Everywhere but quarterback, though, the Ducks look alright. Assuming Jeremiah Johnson returns to ‘06/early ‘07 form after missing the last six games (he’s just shy of 1,000 yards on well over six per carry in essentially a year-and-a-half of splitting time with Stewart), or some combination of Johnson, Andre Crenshaw and incoming LaGarrette Blount adds up to Stewart’s Herculean junior production, UO already has very good talent at receiver (Jaison Williams, USC transfer/ex-blue chip Jamere Holland, tight end Ed Dickson) and on the offensive line (center Max Unger and tackle Fenuki Tupou were all-Pac Ten by the coaches). Patrick Chung and league sack leader Nick Reed were also all-conference on a defense that returns seven of its top nine tacklers; corner Walter Thurmond was snubbed despite a terriffic stat line for a DB (8 tackles for loss, 18 passes broken up, 5 INT) -- maybe that production is an indication that he was frequently picked on (the best corners are often invisible in the box score), but at least he made some plays, too.
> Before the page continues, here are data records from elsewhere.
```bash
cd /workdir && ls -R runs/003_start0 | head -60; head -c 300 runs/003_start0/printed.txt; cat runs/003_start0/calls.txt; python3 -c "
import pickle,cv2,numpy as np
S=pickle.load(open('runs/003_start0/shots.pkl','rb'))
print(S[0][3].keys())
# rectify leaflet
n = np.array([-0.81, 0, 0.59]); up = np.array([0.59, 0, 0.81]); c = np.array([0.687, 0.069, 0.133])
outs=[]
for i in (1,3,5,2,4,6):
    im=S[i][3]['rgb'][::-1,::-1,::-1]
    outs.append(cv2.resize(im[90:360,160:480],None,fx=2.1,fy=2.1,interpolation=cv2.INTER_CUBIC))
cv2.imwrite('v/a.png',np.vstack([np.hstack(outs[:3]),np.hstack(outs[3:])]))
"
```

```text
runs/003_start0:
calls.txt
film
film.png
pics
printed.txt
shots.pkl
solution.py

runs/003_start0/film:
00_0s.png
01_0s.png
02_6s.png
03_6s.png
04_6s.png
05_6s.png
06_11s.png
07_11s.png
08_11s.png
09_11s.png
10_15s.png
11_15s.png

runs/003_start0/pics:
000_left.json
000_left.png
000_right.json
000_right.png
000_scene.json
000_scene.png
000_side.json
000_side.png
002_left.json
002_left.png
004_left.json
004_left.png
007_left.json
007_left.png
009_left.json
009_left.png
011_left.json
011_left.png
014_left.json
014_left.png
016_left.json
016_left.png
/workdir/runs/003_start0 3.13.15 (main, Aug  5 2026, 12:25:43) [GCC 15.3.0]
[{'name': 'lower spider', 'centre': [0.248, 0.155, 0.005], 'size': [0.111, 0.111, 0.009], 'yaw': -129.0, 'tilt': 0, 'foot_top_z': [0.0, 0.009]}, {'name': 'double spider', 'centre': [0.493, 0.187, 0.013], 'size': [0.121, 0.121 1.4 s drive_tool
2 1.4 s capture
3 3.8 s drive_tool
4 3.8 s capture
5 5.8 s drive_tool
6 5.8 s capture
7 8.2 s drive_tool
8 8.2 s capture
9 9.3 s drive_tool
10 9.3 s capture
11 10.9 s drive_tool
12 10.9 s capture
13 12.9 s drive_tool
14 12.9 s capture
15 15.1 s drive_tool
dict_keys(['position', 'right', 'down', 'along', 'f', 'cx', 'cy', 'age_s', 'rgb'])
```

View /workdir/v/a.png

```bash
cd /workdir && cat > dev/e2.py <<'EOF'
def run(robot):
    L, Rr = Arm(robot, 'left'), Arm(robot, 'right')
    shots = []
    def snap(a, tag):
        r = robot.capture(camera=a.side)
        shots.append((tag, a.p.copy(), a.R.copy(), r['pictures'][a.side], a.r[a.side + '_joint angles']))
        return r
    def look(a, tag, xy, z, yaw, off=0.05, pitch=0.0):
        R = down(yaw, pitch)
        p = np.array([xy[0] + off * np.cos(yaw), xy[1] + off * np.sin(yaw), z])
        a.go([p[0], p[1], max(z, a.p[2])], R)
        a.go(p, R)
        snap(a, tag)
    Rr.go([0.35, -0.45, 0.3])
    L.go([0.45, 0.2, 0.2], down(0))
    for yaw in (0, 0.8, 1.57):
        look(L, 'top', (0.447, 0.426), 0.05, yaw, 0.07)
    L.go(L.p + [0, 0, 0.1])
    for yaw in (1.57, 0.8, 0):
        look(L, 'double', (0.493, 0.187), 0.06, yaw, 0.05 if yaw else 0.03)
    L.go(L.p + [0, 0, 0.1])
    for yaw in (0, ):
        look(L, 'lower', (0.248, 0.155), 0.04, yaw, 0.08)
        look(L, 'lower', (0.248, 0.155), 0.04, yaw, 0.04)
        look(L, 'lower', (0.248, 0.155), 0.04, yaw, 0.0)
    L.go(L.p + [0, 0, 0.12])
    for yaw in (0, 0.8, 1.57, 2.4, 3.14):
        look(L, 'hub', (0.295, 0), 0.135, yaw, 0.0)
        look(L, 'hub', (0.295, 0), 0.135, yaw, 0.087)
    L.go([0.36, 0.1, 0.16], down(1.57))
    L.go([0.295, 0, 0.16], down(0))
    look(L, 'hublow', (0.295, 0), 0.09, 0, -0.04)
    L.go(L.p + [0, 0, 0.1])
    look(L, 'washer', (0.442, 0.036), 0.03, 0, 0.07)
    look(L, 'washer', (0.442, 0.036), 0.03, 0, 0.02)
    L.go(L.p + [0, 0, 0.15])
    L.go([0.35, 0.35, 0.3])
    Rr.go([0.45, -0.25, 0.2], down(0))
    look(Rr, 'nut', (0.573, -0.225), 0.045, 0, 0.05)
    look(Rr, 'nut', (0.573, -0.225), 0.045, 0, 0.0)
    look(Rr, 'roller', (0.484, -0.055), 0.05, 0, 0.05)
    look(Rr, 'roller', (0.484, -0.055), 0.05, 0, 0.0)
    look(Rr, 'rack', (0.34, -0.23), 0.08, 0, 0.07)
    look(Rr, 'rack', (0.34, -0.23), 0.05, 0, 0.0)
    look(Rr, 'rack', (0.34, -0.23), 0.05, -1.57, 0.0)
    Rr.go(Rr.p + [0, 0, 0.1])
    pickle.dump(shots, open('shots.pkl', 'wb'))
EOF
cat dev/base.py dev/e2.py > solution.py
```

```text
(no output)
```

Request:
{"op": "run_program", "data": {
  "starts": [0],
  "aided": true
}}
Anyway, the point is, Oregon shouldn’t be significantly different -- except at quarterback. As the bowl game proved, the panicked decline that followed Dixon’s injury was a consequence of the circumstances of the moment and shouldn’t indicate the team will cease to function without a Heisman contender in the shotgun. That’s good news, because it won’t have anything close to that this time -- which, of course, is the bad news. The uncertainty of what to expect from Nate Costa or Justin Roper is probably the only thing keeping the Ducks from becoming a chic pick for the top ten and an at-large BCS spot behind USC. Despite my timid personal optimism for Costa’s potential -- itself based on nothing but the fact that the team apparently was much more confident with him in the No. 2 role before his own ACL injury kept him from replacing Dixon -- I’m not about to pull the trigger on that kind of expectation for any non-Trojan team in a league with so much parity.
16. Arizona State
The same holds for the Devils, who rank ahead of Oregon only because the two play in Tempe this year. ASU remains capable on offense, led by a durable, experienced quarterback who might turn out to be the conference’s offensive MVP, in spite of his line’s fundamental inability to keep him upright; when he has time, Rudy Carpenter has as many proven options to distribute the ball to as any QB in the league. They remain capable defensively, with a solid pass rush (via end Dexter Davis), long-in-the-tooth linebackers and a couple second-year guys in the secondary (Omar Bolden and Troy Nolan) generally assumed to have bright futures. The kicker, Thomas Weber, hit all seven field goal attempts beyond 40 yards as a freshman and comes back as everybody’s all-American (although -- and I have no empirical evidence whatsoever to back this up -- I’d be willing to bet that status is not the best indicator for previously on-target guys following the seasons that produced the accolades).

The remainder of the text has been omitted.